Nobel Laureate Glenn T. Seaborg, chairman of the Atomic Energy Commission, who eulogized Watson in 1967, noted that "Watson Davis has done more for the popularization of science and the understanding of science by the general public than any other one individual."

In August 1937, Watson chaired the American delegation to the World Congress of Universal Documentation, held in Paris, France. Herman Fussler, from University of Chicago, set up a microphotography lab as an exhibit. At that event, Watson touted microfilm as a powerful means of information interchange: "[Microfilm] will supplement other forms of publication and make accessible material of all sorts that can not now be printed because of economic factors. It will make available out-of-print and rare books. It is adapted to the publication of photographs and other illustrations.... In this way the document is perpetually 'in print' but no extensive, space-consuming stocks need be stored, only the document itself and the microfilm negative from which positives are made for distribution." He also proposed at this conference that newspapers be archived on microfilm, as opposed to being stored as physical copies.

==Education==
- Bachelors, George Washington University (1918).
- Ph.D. (Honorary), George Washington University (1959).

==Career==
- 1917: Physicist, Bureau of Standards
- 1920: Editor, Washington Herald (until 1922)
- 1921: Managing Editor, Science Service
- 1922: Editor of Science News-Letter
- 1926: Published "The Story Of Copper"
- 1933: Director, Science Service
- 1934: Under Davis' leadership, Science Service partnered with National Agricultural Library Director Claribel Barnett to create an microfilm-based interlibrary loan program - the Bibliofilm Service – that would distribute microfilm and photocopies of scientific articles on a wide scale to researchers.

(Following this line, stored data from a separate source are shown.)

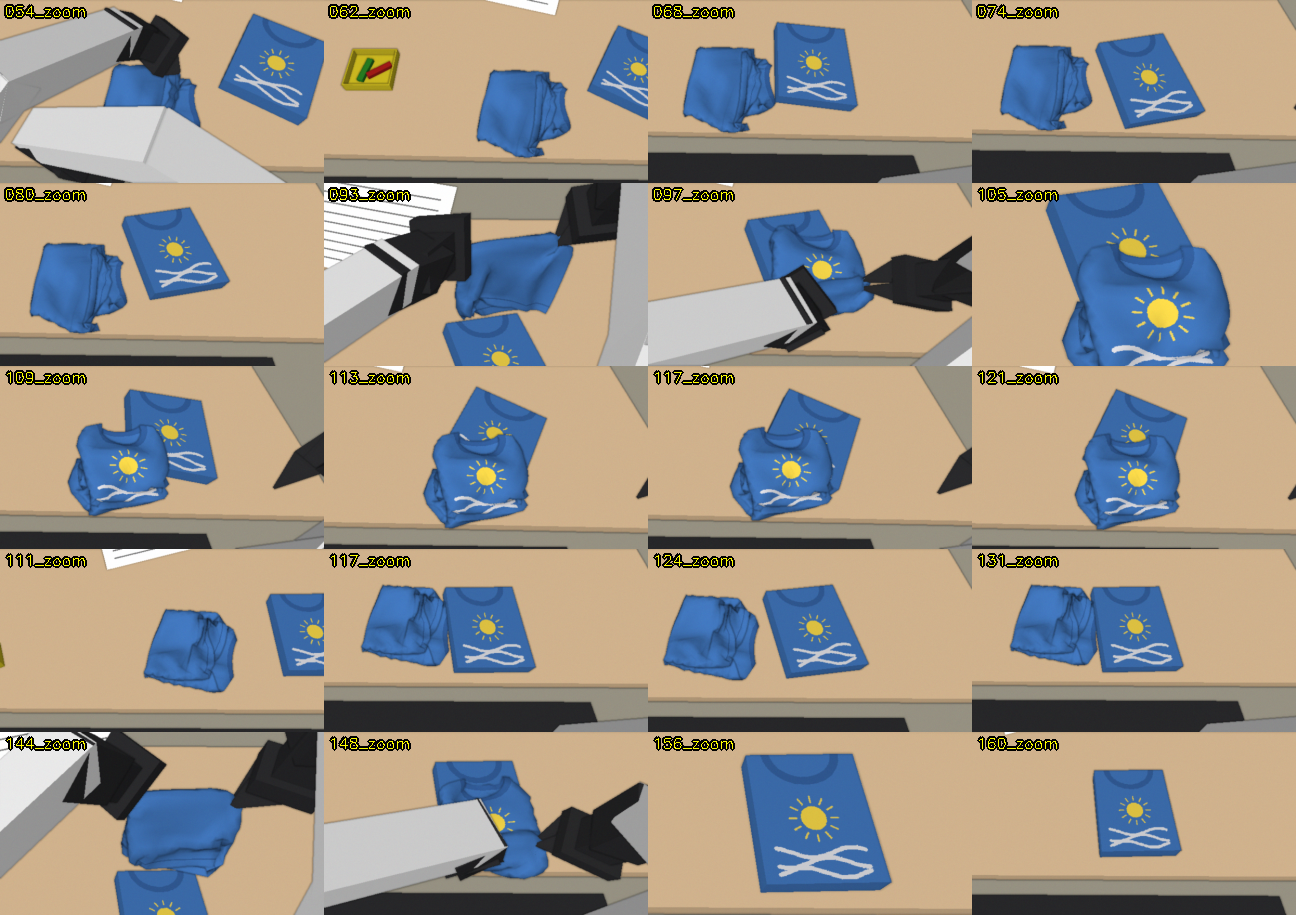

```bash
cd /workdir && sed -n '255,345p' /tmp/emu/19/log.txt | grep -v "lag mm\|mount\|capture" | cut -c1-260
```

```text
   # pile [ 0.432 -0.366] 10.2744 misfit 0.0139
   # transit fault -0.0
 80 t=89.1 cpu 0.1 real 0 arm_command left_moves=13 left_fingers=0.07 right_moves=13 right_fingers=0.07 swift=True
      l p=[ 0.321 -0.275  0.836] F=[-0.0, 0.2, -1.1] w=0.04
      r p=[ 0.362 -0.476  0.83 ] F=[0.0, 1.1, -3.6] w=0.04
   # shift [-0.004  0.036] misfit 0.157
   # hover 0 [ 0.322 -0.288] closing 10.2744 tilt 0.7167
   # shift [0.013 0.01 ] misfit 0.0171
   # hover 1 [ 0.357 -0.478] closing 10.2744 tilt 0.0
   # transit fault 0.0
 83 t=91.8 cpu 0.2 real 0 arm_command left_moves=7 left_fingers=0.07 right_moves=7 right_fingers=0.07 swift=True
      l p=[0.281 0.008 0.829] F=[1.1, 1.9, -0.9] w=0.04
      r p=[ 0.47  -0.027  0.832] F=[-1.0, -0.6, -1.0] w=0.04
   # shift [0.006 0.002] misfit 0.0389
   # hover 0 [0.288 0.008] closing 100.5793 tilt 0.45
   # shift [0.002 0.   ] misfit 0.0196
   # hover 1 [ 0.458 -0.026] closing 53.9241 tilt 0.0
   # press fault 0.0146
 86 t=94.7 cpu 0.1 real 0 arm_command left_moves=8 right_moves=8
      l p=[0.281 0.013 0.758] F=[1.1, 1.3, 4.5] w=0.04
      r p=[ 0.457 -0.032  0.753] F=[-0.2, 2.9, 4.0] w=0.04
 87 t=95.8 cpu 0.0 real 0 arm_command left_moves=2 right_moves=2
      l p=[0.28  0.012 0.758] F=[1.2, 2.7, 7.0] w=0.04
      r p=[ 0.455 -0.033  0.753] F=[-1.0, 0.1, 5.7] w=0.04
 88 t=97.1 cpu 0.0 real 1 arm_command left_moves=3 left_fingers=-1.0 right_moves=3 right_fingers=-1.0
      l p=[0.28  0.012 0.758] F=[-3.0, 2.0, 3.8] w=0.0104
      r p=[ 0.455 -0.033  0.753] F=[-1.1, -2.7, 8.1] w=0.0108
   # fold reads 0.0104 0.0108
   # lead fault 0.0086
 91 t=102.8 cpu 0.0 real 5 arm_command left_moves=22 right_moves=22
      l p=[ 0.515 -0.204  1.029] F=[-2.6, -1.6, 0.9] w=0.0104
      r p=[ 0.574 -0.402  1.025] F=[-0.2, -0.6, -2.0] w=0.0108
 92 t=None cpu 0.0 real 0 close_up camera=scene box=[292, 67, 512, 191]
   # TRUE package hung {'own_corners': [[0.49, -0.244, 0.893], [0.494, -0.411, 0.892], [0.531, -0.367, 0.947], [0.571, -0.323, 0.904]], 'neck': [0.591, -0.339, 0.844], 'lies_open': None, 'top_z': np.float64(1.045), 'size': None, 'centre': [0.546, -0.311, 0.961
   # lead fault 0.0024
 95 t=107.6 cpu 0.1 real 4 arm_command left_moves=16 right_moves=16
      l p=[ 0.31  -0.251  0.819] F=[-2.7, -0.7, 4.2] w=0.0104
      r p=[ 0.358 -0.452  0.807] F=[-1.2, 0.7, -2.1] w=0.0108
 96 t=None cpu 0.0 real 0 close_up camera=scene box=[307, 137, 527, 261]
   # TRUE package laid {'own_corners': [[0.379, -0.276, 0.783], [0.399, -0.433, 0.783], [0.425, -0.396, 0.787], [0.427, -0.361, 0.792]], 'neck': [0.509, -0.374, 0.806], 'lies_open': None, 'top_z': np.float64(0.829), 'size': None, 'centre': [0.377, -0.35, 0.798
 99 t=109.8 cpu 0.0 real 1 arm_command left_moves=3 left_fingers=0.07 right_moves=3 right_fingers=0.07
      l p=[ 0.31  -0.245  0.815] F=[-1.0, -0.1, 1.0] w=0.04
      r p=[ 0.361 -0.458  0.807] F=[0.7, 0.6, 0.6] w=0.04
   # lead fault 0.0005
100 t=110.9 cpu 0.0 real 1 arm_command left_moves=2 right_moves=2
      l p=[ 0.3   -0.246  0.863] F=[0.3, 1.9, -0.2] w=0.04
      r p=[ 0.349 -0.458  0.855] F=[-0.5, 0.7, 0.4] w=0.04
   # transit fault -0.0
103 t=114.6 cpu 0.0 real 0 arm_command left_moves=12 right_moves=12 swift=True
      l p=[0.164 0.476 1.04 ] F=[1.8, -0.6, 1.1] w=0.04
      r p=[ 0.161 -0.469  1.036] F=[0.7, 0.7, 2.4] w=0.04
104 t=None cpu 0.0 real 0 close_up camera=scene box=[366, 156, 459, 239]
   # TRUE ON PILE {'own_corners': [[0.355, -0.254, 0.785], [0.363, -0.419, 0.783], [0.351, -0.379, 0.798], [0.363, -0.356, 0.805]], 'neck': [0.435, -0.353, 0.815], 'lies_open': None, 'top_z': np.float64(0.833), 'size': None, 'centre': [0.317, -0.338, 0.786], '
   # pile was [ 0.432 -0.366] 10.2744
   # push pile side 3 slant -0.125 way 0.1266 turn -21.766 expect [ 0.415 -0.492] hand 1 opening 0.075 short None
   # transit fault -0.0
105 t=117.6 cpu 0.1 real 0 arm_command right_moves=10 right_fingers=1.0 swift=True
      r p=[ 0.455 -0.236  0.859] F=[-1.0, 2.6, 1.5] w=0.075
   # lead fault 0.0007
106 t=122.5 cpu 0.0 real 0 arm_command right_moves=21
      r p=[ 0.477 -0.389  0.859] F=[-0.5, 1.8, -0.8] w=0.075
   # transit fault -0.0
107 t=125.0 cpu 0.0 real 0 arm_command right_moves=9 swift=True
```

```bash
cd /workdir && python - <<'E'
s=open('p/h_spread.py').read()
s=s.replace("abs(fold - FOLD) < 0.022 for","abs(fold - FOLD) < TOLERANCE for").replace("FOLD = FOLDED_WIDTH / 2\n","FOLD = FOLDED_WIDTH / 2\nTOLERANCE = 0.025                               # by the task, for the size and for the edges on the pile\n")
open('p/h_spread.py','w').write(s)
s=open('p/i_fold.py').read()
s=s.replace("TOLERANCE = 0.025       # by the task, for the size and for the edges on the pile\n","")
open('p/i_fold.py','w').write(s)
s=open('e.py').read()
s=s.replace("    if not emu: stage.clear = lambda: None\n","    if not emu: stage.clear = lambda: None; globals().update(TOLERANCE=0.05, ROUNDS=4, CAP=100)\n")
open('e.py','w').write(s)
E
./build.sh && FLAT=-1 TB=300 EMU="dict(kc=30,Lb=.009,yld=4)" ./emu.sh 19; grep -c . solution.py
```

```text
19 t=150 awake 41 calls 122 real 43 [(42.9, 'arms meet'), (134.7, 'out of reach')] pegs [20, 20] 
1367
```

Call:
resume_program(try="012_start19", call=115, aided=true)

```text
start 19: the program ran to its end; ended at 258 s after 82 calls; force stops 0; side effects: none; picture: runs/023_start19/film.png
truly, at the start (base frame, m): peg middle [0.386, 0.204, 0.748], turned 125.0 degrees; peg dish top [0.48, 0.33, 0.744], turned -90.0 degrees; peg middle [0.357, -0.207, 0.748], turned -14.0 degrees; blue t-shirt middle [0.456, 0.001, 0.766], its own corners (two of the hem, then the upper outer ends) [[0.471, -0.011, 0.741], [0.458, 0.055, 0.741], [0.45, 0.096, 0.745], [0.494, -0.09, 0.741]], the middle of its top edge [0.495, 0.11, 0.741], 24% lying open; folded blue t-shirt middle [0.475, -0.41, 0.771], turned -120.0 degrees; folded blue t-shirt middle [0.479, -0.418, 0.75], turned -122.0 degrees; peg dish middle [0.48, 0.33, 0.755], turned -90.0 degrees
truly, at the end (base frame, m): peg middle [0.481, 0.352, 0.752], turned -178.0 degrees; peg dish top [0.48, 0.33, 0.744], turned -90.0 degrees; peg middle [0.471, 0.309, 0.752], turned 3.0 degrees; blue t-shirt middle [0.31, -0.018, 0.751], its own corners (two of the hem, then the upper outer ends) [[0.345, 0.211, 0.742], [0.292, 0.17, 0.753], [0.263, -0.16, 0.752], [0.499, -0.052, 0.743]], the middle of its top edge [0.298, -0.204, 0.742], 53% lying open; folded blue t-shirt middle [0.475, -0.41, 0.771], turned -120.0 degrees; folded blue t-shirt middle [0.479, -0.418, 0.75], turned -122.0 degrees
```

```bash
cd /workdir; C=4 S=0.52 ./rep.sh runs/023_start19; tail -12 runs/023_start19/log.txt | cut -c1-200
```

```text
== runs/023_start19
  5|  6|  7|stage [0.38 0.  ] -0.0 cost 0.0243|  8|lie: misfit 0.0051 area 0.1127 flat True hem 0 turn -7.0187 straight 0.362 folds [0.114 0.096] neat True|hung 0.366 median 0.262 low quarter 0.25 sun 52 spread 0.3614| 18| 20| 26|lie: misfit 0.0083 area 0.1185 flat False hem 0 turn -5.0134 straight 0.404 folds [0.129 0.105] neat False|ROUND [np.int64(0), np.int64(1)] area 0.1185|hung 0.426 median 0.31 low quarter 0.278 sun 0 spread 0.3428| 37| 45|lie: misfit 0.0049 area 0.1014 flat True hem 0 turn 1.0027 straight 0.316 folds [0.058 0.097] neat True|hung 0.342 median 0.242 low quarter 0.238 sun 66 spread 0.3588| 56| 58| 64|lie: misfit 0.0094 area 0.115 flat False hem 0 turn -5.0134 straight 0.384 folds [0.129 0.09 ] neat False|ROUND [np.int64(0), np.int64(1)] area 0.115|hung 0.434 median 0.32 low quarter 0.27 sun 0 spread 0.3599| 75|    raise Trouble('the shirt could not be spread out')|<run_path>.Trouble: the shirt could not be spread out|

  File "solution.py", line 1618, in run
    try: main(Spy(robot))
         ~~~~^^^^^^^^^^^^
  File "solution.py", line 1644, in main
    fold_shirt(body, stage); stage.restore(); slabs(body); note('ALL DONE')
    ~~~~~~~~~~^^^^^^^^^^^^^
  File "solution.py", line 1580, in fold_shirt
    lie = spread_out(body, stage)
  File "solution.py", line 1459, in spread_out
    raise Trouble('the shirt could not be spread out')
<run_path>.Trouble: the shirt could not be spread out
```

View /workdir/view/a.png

In an August 5, 1935 letter to Assistant Secretary of Agriculture Paul Appleby, Watson praised Barnett, saying that "under Miss Barnett's direction, this is a successful and pioneer attempt to substitute micrographic reproduction on film for the actual physical loaning of books and periodicals." Davis' ambition was to "create a constantly updated world bibliography of science"
- 1935 (September): Davis participates in the Congress of the International Institute of Documentation (IID) in Copenhagen and becomes familiar with European key issues and personalities in the field of documentation.
- 1936: The first American microfilm symposium, organized by Davis and Robert C. Binkley, a professor at Western Reserve University, is held in Richmond, VA.
- 1937 (March 13): The Documentation Institute is officially established (the word American was added later in April) as a non-profit organization at a meeting held at the National Academy of Sciences building, Washington, DC, by vote of 45 in favor, 5 opposed, and 10 abstaining. Watson Davis was elected president at a meeting held in April. Offices were located at Science Service, where Davis was director.
- 1937 (August): Davis chairs the American delegation to the World Congress of Universal Documentation held in Paris, France.
- 1941: Established science youth division of Science Service, including Science Clubs of America.
- 1947: Watson Davis ends his term as President of ADI, becoming Secretary-Treasurer.
- 1960: Awarded the American Chemical Society's James T. Grady Medal for distinguished reporting of chemical progress for his "outstanding reporting directly to the public, which materially increases the public's knowledge and understanding of chemistry, chemical engineering, and related fields."

==Life==

Watson Davis was married to Helen Miles Davis. During their marriage, she edited the journal Chemistry of the American Chemical Society. Watson Davis died in Washington, DC on June 27, 1967.